Его глаза засветились воспоминаниями. Голос его стал громче.
– В мечтах этих я возвращался в старые времена. Я стоял вновь на берегах рек Уэльса, глядя, как лосось выпрыгивает из вод серого Аска. Я снова видел Арториуса и его отца Утэра. И я вдыхал запахи Англии времен ее молодости. Но все это были мечты.
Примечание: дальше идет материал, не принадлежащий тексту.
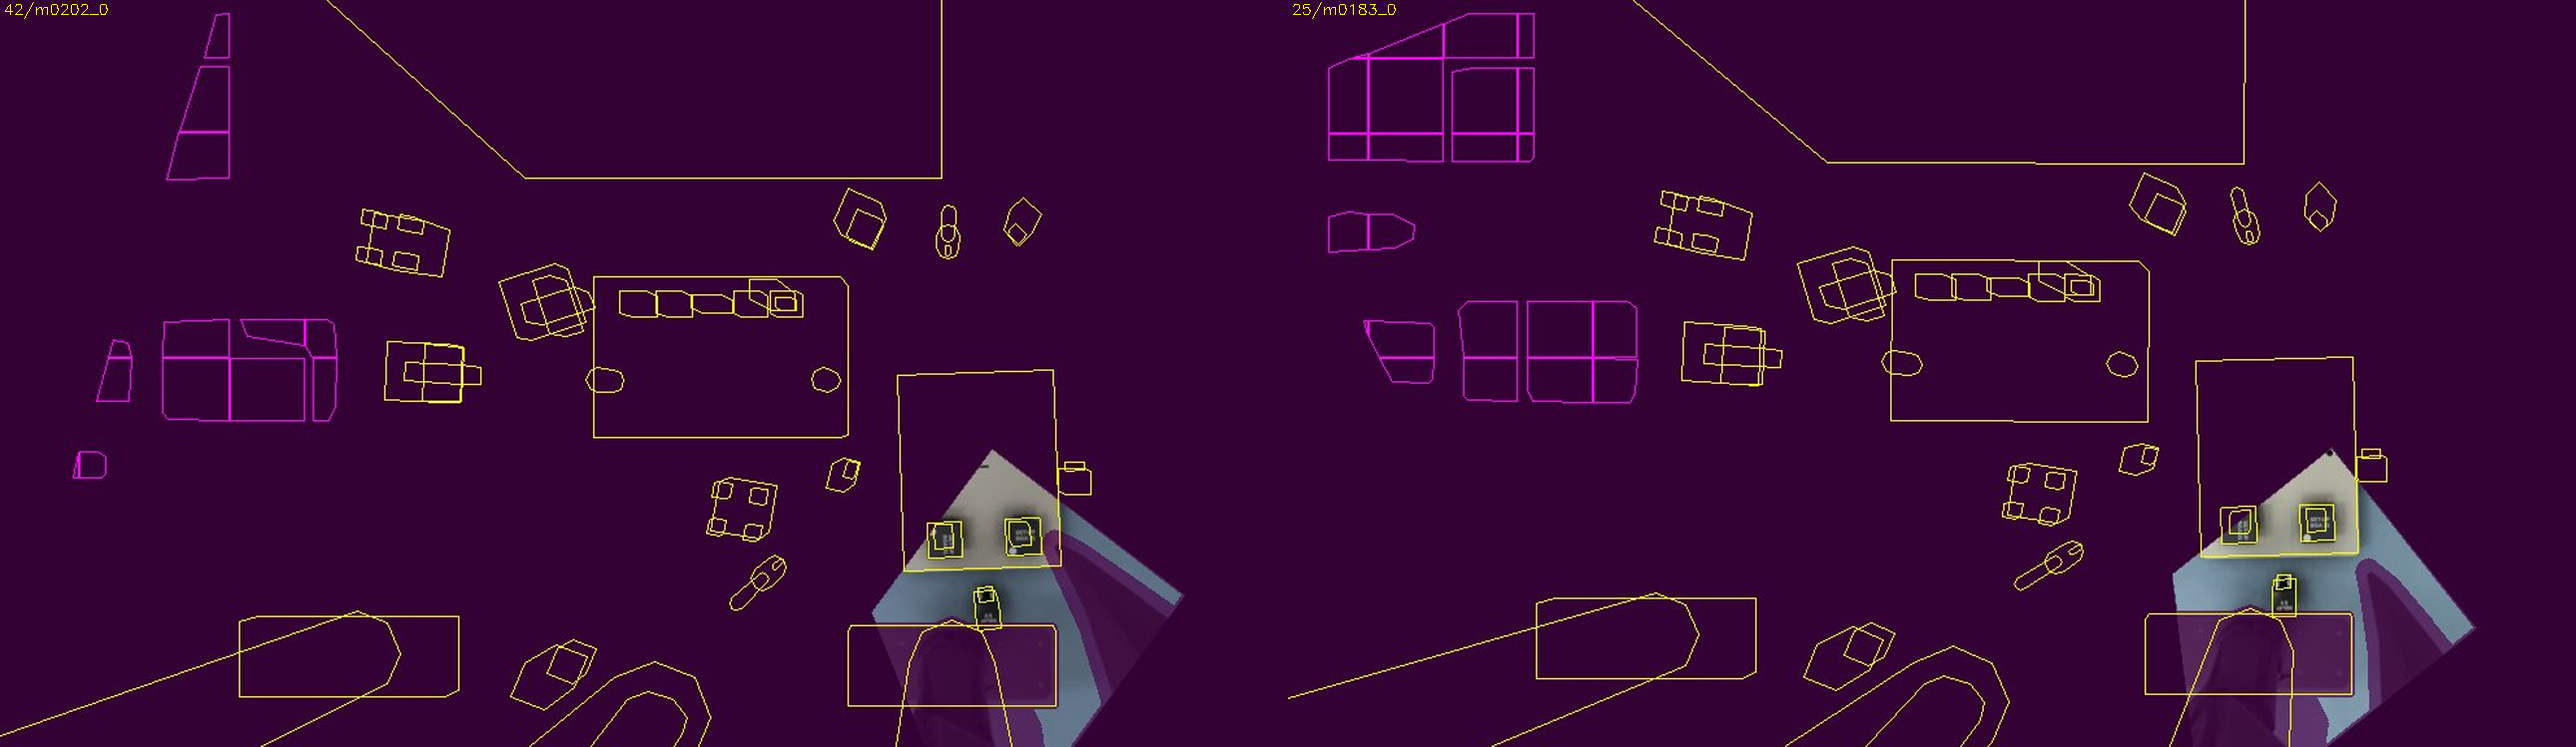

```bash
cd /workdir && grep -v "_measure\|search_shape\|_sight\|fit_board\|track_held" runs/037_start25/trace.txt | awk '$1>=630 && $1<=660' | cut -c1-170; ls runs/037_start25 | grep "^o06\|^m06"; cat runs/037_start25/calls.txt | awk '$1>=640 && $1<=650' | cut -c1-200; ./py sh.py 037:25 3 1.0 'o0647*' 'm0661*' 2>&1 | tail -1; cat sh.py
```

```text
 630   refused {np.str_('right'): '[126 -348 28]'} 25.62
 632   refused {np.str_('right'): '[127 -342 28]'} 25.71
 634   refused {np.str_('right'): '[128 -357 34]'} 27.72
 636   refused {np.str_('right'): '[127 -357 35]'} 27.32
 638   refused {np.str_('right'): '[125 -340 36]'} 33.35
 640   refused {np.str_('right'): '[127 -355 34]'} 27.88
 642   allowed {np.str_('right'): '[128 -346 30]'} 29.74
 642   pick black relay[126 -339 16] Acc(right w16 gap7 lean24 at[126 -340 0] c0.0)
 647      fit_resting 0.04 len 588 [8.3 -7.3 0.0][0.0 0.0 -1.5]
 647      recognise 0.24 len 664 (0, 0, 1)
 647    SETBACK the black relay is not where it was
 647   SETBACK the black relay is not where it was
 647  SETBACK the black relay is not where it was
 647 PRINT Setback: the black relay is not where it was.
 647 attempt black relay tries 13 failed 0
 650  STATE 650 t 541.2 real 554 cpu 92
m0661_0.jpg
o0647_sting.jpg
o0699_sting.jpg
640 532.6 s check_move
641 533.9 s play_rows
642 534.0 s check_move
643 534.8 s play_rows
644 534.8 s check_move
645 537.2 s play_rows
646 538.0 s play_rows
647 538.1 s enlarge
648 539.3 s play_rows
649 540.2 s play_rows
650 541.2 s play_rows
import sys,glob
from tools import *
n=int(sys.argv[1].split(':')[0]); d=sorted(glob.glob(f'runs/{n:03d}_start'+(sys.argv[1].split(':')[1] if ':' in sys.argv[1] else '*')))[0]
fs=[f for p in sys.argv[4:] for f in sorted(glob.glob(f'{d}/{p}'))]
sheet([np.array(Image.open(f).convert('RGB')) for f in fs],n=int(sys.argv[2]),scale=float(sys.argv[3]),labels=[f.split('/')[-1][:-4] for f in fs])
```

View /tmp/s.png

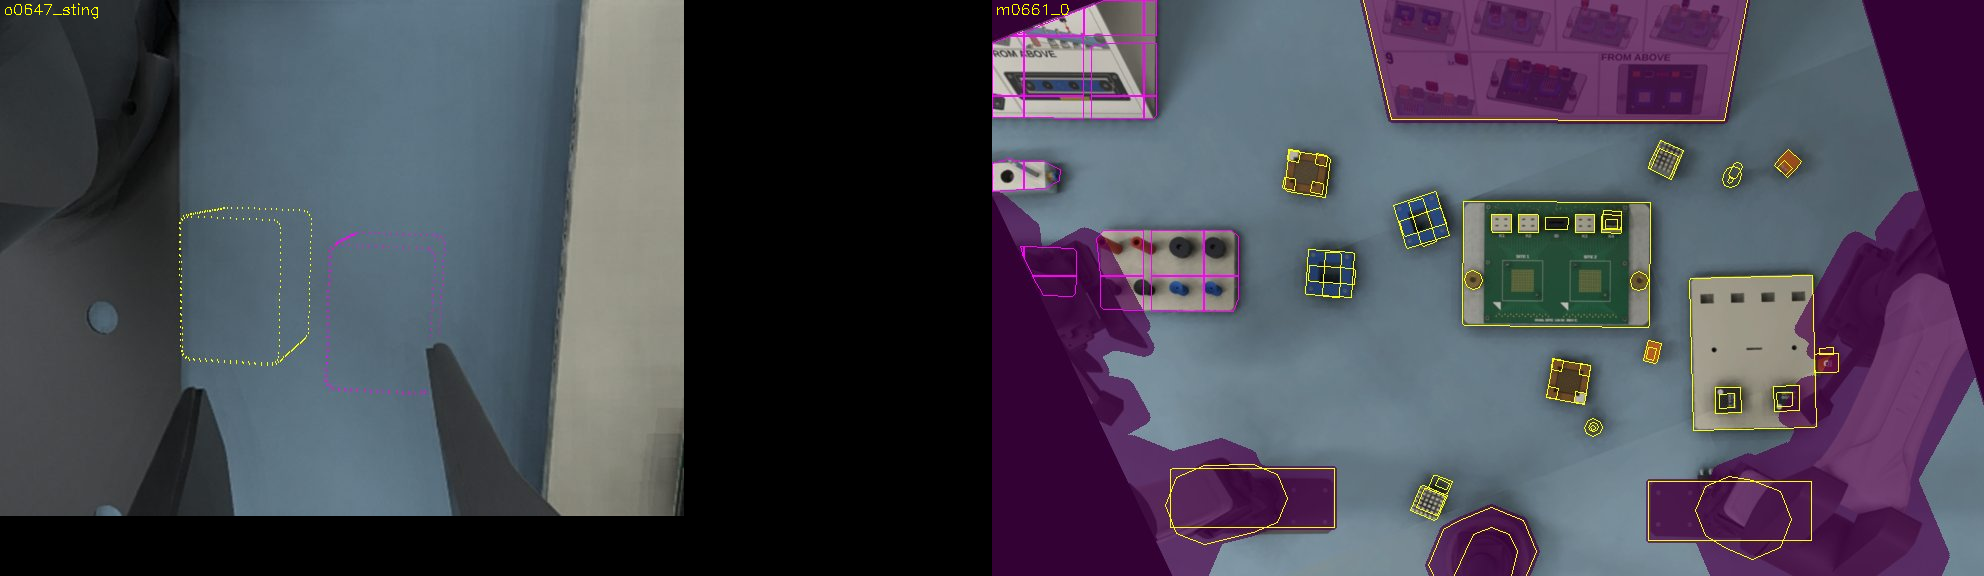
А мечтаний этих было недостаточно. Во имя той любви, которую я сохранил в своем сердце, во имя ветра, который обдувал берега древней Ирландии, я помогу тебе сейчас, Ганелон. Я никогда не думал, что жизнь человека будет иметь для меня значение. Но чтобы эти карикатуры вели человека Земли на казнь – нет! А сейчас ты человек Земли, несмотря на то, что родился в Темном Мире, мире волшебства!
Он наклонился вперед, пристально глядя мне в глаза.
– Ты прав – Ллир не бог! Он чудовище. И не более того. И его можно убить.
– Мечем под названием Ллир?
– Слушай. Выбрось все легенды из головы. В них вся сила Ллира и сила Темного Мира, окутанная мистическими силами и символами ужаса. Но за этими символами скрывается совсем простая истина. Вампир, оборотень, живые деревья – все это биологические выродки, недоноски или, точнее, мутанты, которым не место на Земле, и самой первой мутацией был сам Ллир. Его рождение разделило один мир на два, и каждый из них стал развиваться по своей вероятностной линии. Он был ключевым фактором во временной модели энтропии.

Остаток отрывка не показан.